発想がこわい
「クリスはなんで私に手を出さないの?」
公爵家のとんでもなく広いお風呂に二人で入りながらクリスに聞いてみる。
この男、一緒にお風呂に入るし、一緒に寝るくせに頑なに手を出そうとしない。別にいいんだけど、婚前交渉に対してそこまで厳しいわけでもないのでどうしてなのか常々気になっている。
私のことが大好きで、二人になるとすぐにくっつく割にはキスや性的なことはあまりしない。抱きしめたり手を繋ぐくらいだ。だからこそ令嬢たちに演技なのでは?なあんて言われてるけれど。
「これに関しては欲望を育ててるんだよ」
「?」
「ふふ」
意味がわからなくて首を傾げると、クリスは笑う。
「そりゃ、正直今も、というかいつだってローズには手を出したいよ。一生抱き合ってたいし繋がってたいし俺以外の目に触れないところに閉じ込めてたい」
「…」
「でもそれじゃだめだってローズが言ったでしょ?ローズのおかげで我慢を覚えた。あとこうして我慢した末にもらうご褒美がいかに幸せかも覚えた」
「だから我慢してるっていうの?」
「うん。婚約してからずっと我慢してるから、結婚生活は幸せだろうな」
ギリギリわかる様な、それでいてイマイチよくわからない様な持論を展開されて。私は諦めて彼の背中に身を預けた。
結婚した後の私は大丈夫なのだろうか。我慢の反動が怖い。いいや、今は考えないようにしよう。
今もお尻あたりに固いものが当たっているけど、クリスは手を出さない。
「ローズは俺のこと愛してる?」
「愛してなきゃ一緒にお風呂入らないよ」
「そうだよね、俺もローズを愛してる。全部大好き。ローズが俺のこと愛してるのに、俺に媚びないところは特に好き」
「クリスが言ったんじゃない、身分気にしなくていいから畏まらないでって」
「んー、そうだけど。そうじゃなくて。俺は昔から色んな令嬢に付き纏われててさ、みんな俺のことが好きだって言うんだ。で、俺に媚びるんだ。自分がいかに俺の役に立つか、自分がいかに優れているか、なんかそう言うことを言いながら俺にまとわりついてくる。でもローズはそうじゃない。俺のことを好きだって、愛してくれるけど、俺の顔色伺って擦り寄ってきたりしない。必要な愛情と優しさだけをくれる。だからローズが大好きなんだ」
「クリス、私が媚びたら大喜びしそうだけど?」
「んー、どうだろ。大喜び、するかも。でも中途半端にローズに媚びられるぐらいなら、俺がいないと生きていけないぐらいドロドロになって縋ってほしいかな」
発想がこわい。
俺いないと生きていけないくらいドロドロの状態ってどんな状態なんだろう。
今でも結婚したあとはクリスがいないと収入は無くなっちゃうし暮らしていけないと思うんだけど、それとは違うのかしら。

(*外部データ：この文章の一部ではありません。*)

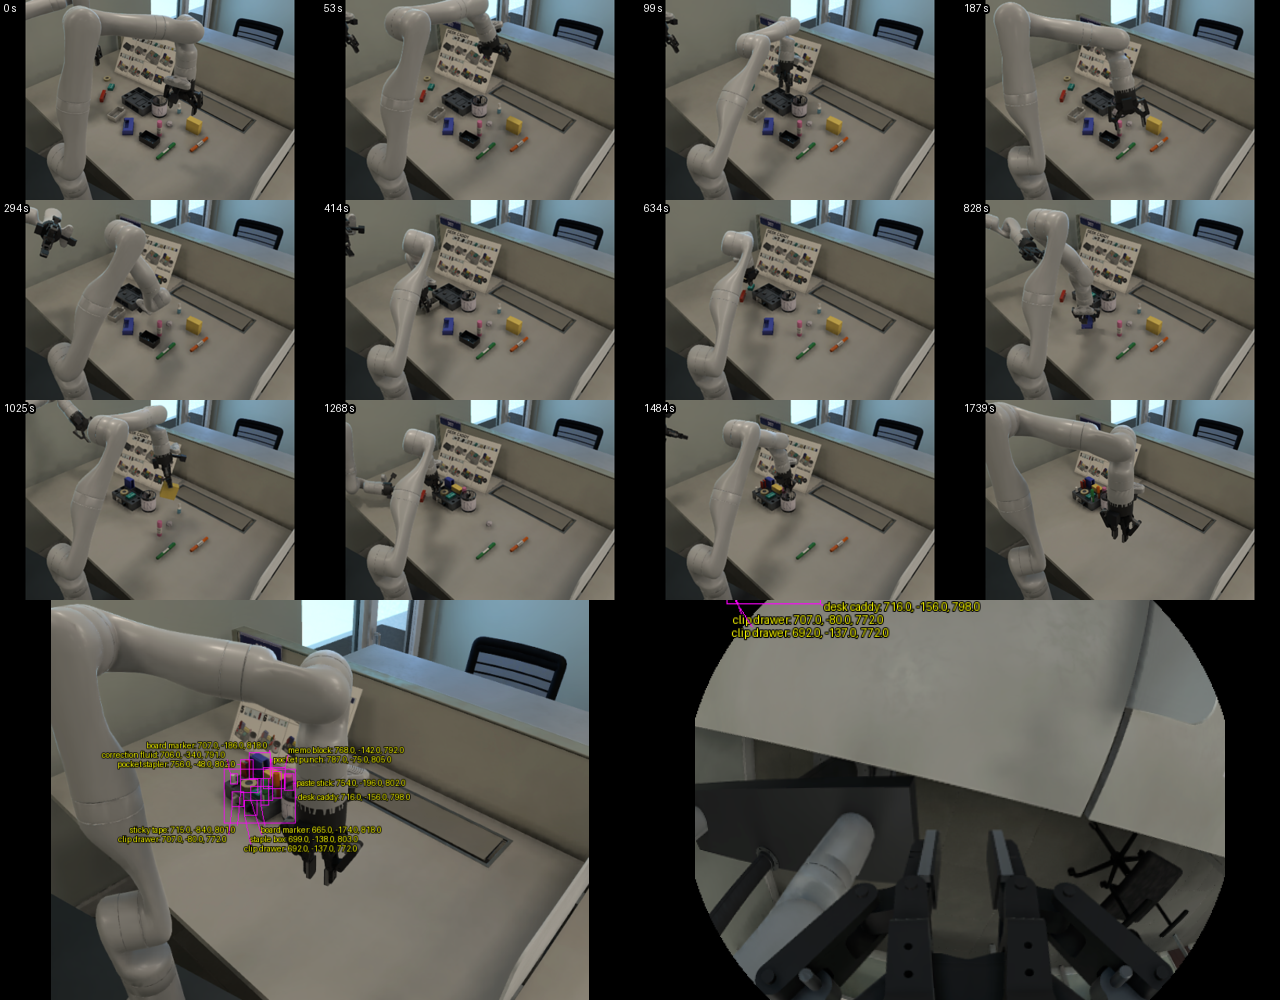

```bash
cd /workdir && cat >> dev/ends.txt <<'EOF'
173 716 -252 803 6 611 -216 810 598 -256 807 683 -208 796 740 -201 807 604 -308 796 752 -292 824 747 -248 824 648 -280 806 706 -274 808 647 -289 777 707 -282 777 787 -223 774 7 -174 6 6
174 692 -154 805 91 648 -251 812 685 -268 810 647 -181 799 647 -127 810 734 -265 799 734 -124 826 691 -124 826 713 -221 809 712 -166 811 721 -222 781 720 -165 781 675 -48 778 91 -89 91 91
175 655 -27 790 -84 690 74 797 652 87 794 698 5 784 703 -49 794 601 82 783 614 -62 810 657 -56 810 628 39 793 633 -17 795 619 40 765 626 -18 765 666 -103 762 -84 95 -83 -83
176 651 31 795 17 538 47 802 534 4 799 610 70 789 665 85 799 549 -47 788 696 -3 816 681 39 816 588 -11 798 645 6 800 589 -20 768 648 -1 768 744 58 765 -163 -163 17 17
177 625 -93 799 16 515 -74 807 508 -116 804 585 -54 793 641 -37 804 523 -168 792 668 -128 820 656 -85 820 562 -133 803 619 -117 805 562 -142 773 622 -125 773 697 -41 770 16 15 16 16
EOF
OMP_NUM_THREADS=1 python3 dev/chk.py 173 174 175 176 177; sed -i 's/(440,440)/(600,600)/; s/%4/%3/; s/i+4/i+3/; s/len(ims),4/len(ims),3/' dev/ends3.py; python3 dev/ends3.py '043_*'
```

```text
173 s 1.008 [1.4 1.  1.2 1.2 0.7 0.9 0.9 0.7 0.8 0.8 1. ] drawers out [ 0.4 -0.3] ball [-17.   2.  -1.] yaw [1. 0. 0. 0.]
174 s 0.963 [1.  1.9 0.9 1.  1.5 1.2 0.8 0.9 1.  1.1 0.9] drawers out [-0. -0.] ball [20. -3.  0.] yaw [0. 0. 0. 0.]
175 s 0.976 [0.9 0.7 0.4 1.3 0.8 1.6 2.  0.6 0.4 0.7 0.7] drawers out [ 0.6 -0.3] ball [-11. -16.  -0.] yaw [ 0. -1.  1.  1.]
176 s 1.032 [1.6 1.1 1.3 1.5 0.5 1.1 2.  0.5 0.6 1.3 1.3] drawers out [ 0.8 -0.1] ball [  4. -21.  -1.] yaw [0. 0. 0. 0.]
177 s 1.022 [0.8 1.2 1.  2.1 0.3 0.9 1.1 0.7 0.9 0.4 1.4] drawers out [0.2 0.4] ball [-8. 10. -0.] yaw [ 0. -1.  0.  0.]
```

「ねえ、クリス、今日はお風呂が終わったら少し庭を散歩しない?」
「なんで?」
「んー、お願い」
クリスはお風呂から上がると二人で部屋に篭って過ごすのが好きだから、お願いをしてみる。
わざとらしく指を絡めて手を握り、それから引き寄せて手の甲にキスをするとクリスは顔を赤くする。自分からくっつくくせに、私からくっつくのには弱い。
「どうクリス?媚び、できてる?」
「それはただの可愛いおねだりだよ」
「難しいな」
「可愛かったからいいよ。庭を散歩しよう。今日はよく晴れているから星がきれいだろうね」
「じゃあお風呂からあがろうよ」
「いいよ」
そういうとクリスは私を抱え上げた。